こうした「分割」は、その土地の人々が一丸となって支配者であるイギリスに反抗することを防ぐ効果を持っていました。こうした統治が最も組織立って行われたのはもちろんインド帝国でしたが、何もインドに限ったことではなく、他の土地でも見られました。(たとえば、南アフリカのブーア人を取り込んで黒人を支配させるなど)

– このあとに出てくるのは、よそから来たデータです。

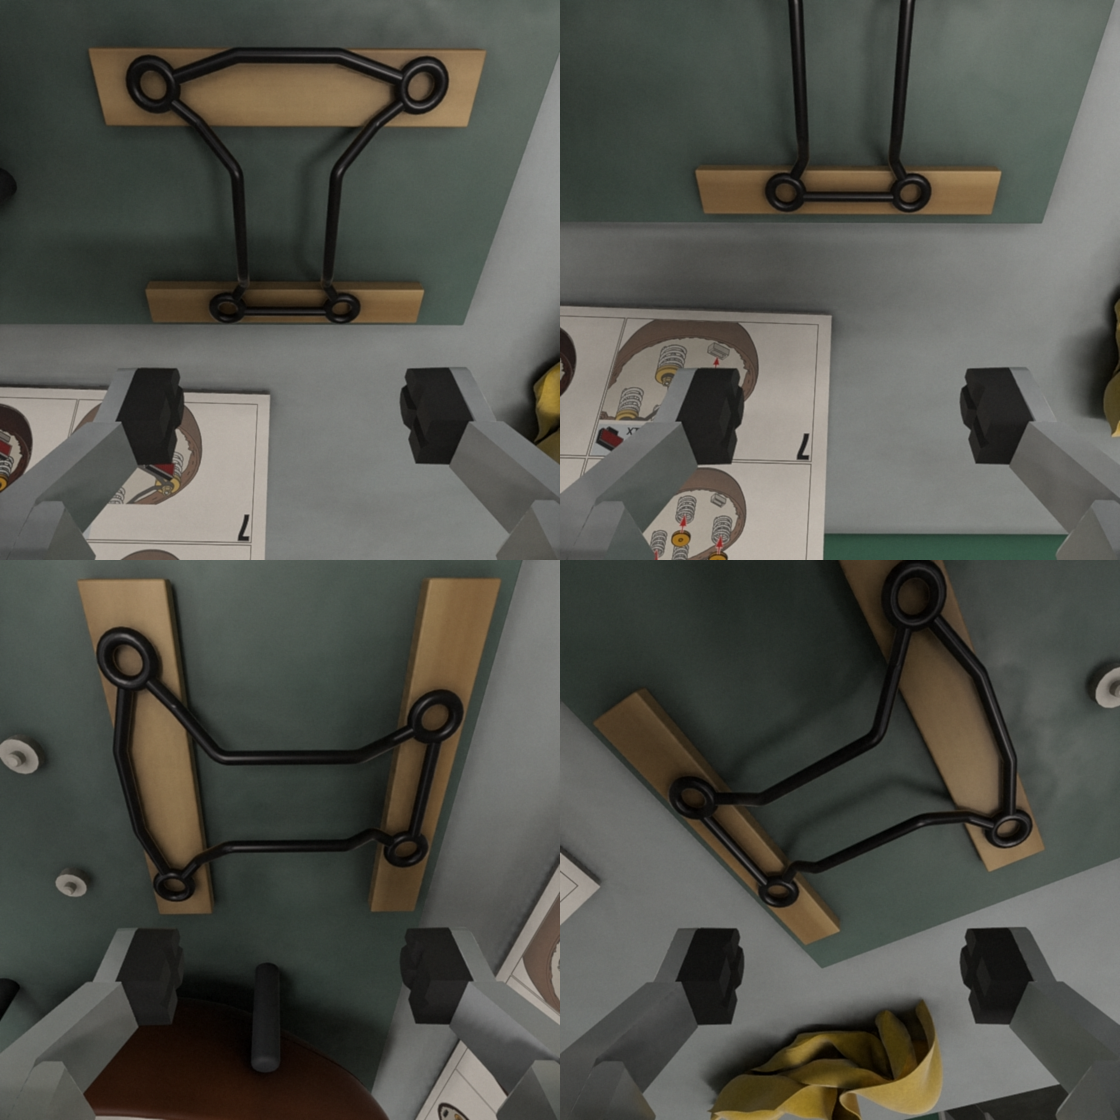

 こうした英の植民地統治は、インドのコミュナリズムや階層間対立、南アフリカのアパルトヘイト、中東におけるアラブとイスラエルの対立、マレーにおける複合社会の形成とシンガポールの独立など、現代にもつながる諸問題へとつながっていきます。一方、フランスの側ではイギリスほど細かな社会の分断政策はとられませんでした。これもまた、フランス植民地における対立が「フランス人または入植者vs植民地の先住民」という形に比較的はっきりと分かれる原因であるかもしれません。

 

同化政策

:同化政策については、多かれ少なかれ試みられています。ただ、それが国家の主導で行われたかどうかや、ずっと同じように継続して行われたかどうかについては、時期や地域によって差があります。たとえば、インドにおける英語の導入についても、これが比較的広い範囲に導入されたのは偶然の要素も強かったようです。イギリスはインドにおけるイギリスの「協力者」は一部のエリート層であればよいと考えていたようです。一部エリートが英語を理解し、そして英国の統治に協力してくれれば良いという発想で、上述した分割統治のありかたにも合致します。それにもかかわらず、広範に一般の初等教育にまで英語教育が拡大した背景の一つとして、従来から機能していたインド独自の教育体制(日本の寺子屋的なもの)が、インド産業と農村の疲弊・崩壊によって機能不全に陥ったこと、またこれにかわる形でイギリス側が公教育機関を英式教育(英語含む)で整備したことなどがあるようです。この公教育の整備についてはイギリス本国ならびに植民地政府の間でも意見が割れていたようで、とても国をあげて同化政策を進めたと言い切れるようなものではありません。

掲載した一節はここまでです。